Das Bundesfinanzgericht hat durch den Richter R. in der Beschwerdesache ** ***, Adr., über die Beschwerde vom 20. Februar 2017 gegen den Bescheid der belangten Behörde Finanzamt FA vom 31. Jänner 2017, St.Nr. ***/****, VNR: **********, betreffend Rückzahlung ausbezahlter Zuschüsse zum Kinderbetreuungsgeld für das Jahr 2011 zu Recht erkannt: 

Der angefochtene Bescheid wird gemäß § 279 BAO ersatzlos aufgehoben.

Gegen dieses Erkenntnis ist eine Revision an den Verwaltungsgerichtshof nach Art. 133 Abs. 4 Bundes-Verfassungsgesetz (B-VG) zulässig.

Entscheidungsgründe

Mit dem angefochtenen Bescheid vom 31. Jänner 2017 wurde der beschwerdeführenden Partei eine Rückzahlung von ausbezahlten Zuschüssen zum Kinderbetreuungsgeld für das Jahr 2011 gemäß § 18 Abs. 1 Z. 2 Kinderbetreuungsgeldgesetz (KBGG) vorgeschrieben.
Begründend führte die Abgabenbehörde aus, für das Kind des Beschwerdeführers, **** ***, seien Zuschüsse zum Kinderbetreuungsgeld ausbezahlt worden. Gemäß § 18 Abs. 1 Z 2 KBGG seien im Rahmen des Gesamtschuldverhältnisses beide (Ehe)Partner zur Rückzahlung des Zuschusses verpflichtet. Bei einer Gesamtschuld liege es im Ermessen der Behörde, wem und in welchem Ausmaß die Abgabe vorgeschrieben werde. Im Jahr 2011 seien die für die Rückzahlung des Zuschusses maßgeblichen Einkommensgrenzen gemäß § 19 Abs. 1 Z 2 KBGG überschritten worden. Die Behörde habe nach Billigkeit und Zweckmäßigkeit unter Berücksichtigung aller in Betracht kommenden Umstände den Beschwerdeführer auf Grund seiner Einkommensverhältnisse und der Tragung der mit der Haushaltszugehörigkeit des Kindes verbundenen Lasten durch den anderen Elternteil zur Rückzahlung herangezogen.

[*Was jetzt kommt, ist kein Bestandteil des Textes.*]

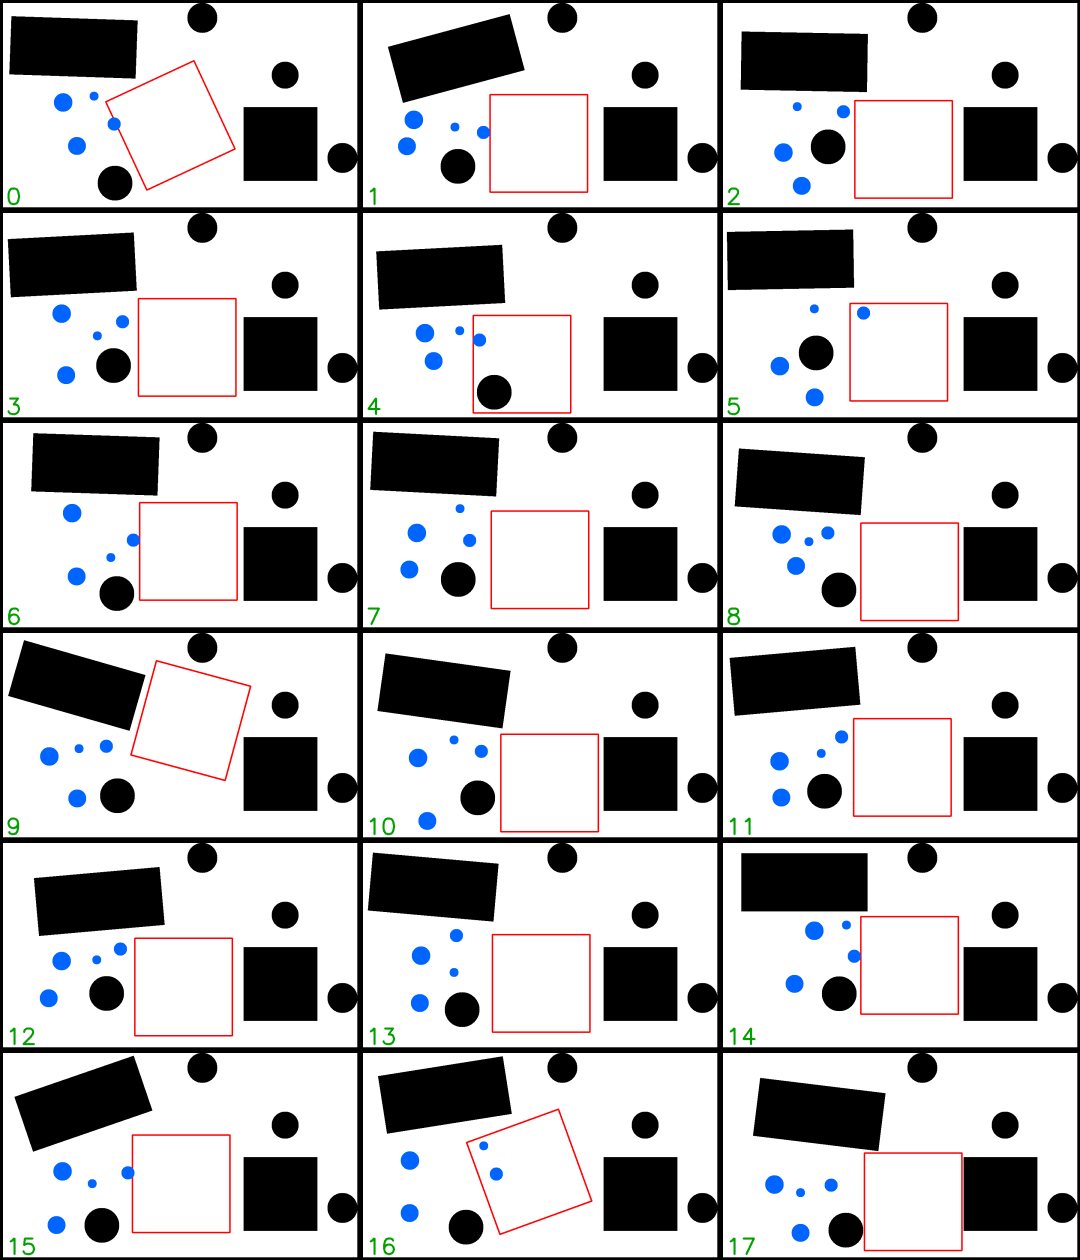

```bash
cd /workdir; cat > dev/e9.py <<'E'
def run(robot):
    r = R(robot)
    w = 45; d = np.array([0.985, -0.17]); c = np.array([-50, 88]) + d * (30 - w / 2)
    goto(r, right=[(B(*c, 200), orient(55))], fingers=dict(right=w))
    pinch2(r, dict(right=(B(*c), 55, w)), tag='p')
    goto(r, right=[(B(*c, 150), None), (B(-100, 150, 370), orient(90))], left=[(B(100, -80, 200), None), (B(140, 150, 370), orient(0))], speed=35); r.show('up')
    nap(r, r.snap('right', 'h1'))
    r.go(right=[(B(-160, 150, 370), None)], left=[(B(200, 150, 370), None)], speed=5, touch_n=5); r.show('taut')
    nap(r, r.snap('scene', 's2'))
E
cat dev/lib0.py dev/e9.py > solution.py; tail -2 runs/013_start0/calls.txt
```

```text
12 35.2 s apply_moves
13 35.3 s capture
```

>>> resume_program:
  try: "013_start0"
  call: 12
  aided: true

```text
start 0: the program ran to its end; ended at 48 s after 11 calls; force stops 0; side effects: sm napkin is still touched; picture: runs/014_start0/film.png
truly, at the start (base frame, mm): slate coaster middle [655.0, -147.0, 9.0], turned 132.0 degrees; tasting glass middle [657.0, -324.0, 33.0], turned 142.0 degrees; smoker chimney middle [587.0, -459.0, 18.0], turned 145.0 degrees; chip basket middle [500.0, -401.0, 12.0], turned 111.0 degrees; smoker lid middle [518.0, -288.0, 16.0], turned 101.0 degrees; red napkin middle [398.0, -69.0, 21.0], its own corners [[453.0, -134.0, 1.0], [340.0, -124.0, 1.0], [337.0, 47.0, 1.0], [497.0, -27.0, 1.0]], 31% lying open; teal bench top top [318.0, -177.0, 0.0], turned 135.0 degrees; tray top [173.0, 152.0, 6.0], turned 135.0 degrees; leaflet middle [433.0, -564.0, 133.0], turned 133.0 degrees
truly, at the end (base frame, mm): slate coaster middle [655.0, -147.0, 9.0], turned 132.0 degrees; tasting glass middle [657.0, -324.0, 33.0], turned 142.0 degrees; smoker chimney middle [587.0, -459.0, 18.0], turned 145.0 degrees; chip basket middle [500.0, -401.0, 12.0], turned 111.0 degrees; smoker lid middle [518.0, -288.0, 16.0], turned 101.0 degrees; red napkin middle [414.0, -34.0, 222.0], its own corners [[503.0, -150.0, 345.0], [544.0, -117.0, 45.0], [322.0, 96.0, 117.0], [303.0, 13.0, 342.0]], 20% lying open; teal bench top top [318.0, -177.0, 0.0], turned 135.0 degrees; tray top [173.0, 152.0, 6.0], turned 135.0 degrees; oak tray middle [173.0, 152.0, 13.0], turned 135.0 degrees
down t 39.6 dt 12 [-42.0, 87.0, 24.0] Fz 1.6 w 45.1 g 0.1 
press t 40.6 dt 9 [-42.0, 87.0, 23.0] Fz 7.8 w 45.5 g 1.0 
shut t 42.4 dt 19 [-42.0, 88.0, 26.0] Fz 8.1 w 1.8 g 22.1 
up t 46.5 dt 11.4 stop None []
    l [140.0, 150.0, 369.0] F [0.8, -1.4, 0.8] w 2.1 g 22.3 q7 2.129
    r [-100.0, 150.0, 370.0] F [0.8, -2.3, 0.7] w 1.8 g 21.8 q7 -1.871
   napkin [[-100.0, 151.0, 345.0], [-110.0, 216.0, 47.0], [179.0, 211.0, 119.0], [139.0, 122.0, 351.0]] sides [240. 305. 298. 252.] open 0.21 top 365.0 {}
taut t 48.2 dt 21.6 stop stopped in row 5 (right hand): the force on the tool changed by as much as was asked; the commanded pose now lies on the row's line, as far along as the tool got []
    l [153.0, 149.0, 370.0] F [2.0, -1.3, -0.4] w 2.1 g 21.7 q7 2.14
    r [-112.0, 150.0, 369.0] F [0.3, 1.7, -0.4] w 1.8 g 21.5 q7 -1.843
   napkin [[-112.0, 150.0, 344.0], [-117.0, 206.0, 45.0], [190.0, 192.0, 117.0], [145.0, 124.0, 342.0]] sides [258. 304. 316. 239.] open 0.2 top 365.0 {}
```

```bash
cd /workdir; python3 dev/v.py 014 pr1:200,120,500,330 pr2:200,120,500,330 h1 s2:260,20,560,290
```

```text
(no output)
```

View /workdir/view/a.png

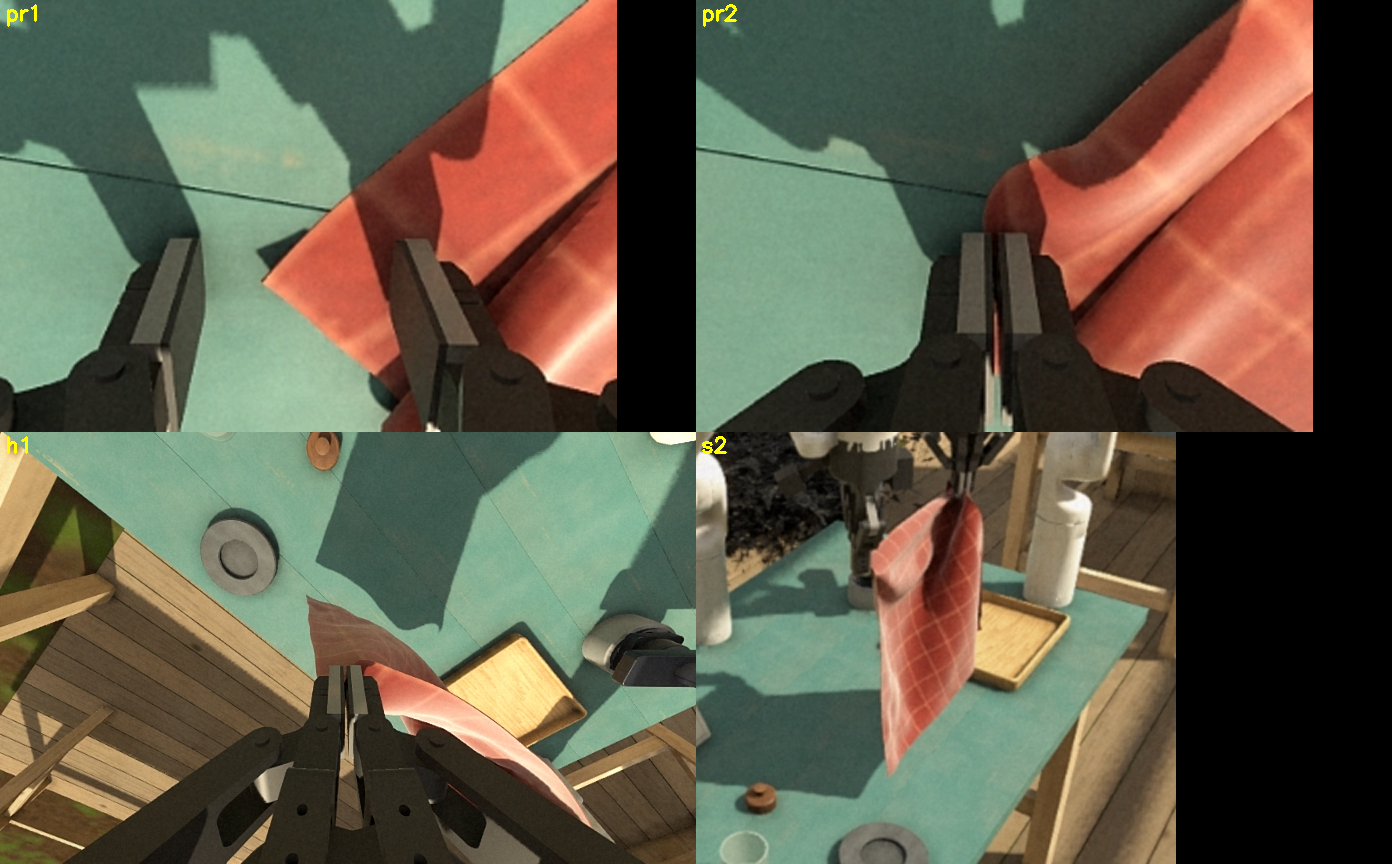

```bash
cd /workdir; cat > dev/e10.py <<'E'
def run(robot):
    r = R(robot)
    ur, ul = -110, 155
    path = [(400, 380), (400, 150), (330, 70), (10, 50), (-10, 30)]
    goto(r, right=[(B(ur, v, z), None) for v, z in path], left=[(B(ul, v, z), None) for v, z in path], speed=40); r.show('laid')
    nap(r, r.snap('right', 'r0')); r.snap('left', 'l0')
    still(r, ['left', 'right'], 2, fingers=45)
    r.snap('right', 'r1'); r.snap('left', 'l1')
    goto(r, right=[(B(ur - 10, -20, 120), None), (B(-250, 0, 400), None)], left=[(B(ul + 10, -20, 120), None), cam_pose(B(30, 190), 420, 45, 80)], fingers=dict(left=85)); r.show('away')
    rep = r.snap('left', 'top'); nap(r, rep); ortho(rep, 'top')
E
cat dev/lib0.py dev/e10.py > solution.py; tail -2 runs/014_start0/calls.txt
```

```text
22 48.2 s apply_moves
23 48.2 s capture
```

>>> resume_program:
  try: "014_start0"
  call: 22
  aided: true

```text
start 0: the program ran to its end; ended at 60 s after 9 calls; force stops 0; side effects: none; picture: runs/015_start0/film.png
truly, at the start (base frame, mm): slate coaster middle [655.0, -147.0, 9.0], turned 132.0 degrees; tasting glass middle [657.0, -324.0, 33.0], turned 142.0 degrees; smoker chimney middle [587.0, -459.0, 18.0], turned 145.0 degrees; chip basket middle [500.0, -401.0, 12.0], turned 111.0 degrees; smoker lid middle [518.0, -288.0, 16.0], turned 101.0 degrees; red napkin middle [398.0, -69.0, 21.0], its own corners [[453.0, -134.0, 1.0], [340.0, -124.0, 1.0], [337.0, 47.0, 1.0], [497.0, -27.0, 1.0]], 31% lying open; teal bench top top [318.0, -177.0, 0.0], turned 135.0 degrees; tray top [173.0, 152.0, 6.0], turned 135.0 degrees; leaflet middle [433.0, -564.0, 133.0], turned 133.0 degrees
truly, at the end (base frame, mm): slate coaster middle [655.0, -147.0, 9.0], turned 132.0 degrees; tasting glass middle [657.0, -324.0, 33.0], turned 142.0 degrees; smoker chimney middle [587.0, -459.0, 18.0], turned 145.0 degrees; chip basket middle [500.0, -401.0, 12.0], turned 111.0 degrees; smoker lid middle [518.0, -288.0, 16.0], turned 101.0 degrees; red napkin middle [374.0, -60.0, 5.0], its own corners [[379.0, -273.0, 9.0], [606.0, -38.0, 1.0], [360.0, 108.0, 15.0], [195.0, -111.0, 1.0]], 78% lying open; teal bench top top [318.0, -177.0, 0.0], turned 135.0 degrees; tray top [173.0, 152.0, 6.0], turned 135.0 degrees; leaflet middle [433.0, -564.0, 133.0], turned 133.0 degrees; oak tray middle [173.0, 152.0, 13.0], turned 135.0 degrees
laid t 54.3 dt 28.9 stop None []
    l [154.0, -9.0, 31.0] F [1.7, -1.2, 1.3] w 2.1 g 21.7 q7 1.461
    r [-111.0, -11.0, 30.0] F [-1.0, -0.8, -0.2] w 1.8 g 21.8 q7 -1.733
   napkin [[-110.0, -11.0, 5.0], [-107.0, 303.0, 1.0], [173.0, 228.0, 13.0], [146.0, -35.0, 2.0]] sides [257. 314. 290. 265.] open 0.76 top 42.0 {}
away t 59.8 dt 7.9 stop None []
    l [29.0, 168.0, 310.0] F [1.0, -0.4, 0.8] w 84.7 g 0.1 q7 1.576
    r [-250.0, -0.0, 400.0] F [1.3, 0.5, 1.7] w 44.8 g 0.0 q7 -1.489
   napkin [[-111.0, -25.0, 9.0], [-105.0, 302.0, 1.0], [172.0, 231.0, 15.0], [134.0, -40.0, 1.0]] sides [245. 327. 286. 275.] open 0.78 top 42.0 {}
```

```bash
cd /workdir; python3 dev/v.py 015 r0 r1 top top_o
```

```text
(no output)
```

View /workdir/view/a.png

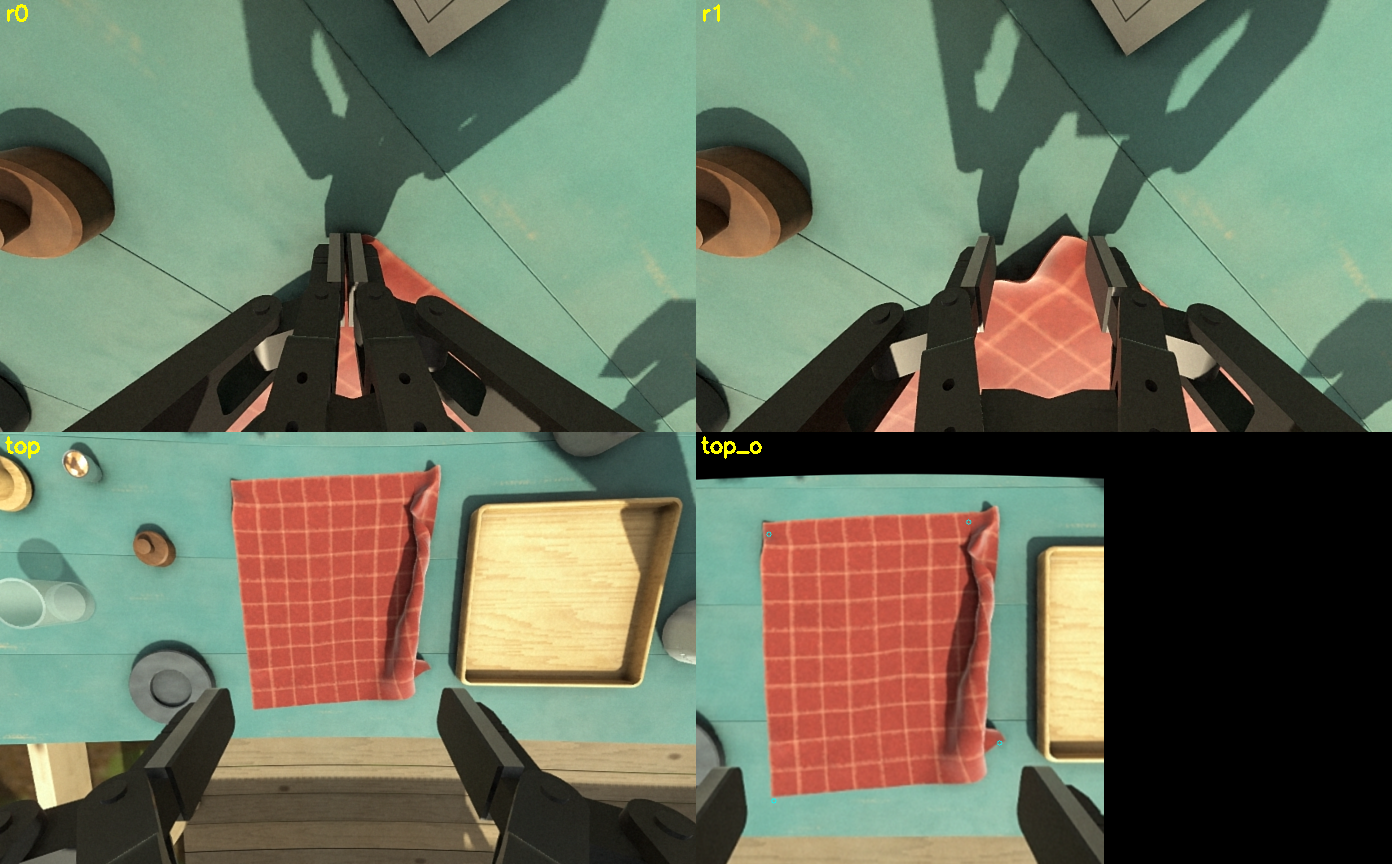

Gegen den genannten Bescheid erhob der Beschwerdeführer (Bf.) mit Eingabe vom 20. Februar 2017 Bescheidbeschwerde.
Neben einem Antrag auf Akteneinsicht bringt er zur Begründung sinngemäß vor, dass er sich nicht erinnern könne, die Gewährung des Zuschusses zum Kinderbetreuungsgeld beantragt zu haben. Er beantrage die Herbeischaffung dieses Antrags, da es ihm ansonsten nicht möglich sei, die Richtigkeit zu bestätigen.
Da der Bf. seit Dat6 rechtskräftig geschieden und er unterhaltspflichtig sei, könne die Behörde mit Sicherheit nicht seine Einkommensverhältnisse unter Berücksichtigung der Billigkeit und Zweckmäßigkeit herangezogen haben, da ihm allein der Rückzahlungsbetrag vorgeschrieben worden sei. Es sei ein geteiltes Sorgerecht beschlossen worden, wobei sich seine Kinder 10- bis 15-mal im Monat bei ihm befinden würden. Er stelle eine Aufstellung seiner Einkommensverhältnisse und seiner Dauerschuldverhältnisse zur neuerlichen Beurteilung der Rückzahlungsverpflichtung zur Verfügung:

Einkommen   ca. € 2.400,- monatl.
Dauerschuldverhältnisse: Alimente für zwei Kinder - € 850.- monatl.
  Verzicht auf Kinderbeihilfe (lt. Scheidungsvertrag) - € 185,15 monatl.
  Miete und Abgaben für Wohnraum - € 1.000,- monatl.
  Auto - € 125,- monatl.
  Handy - € 25,- monatl.

Bei Bedarf könne auch der Scheidungsvertrag vorgelegt werden; dieser sollte jedoch bereits bei der Behörde aufliegen.
Aufgrund der im Bescheid angegebenen Begründung gehe der Bf. von einer Säumnis des Finanzamtes bei der Beurteilung und der Bescheiderstellung aus.
Nach Ansicht des Bf. sei das Finanzamt zur Gewährung der Akteneinsicht zuständig. Eine Sachbearbeiterin der Niederösterreichischen Gebietskrankenkasse habe bestätigt, dass der gesamte Akt an das Finanzamt übermittelt worden sei.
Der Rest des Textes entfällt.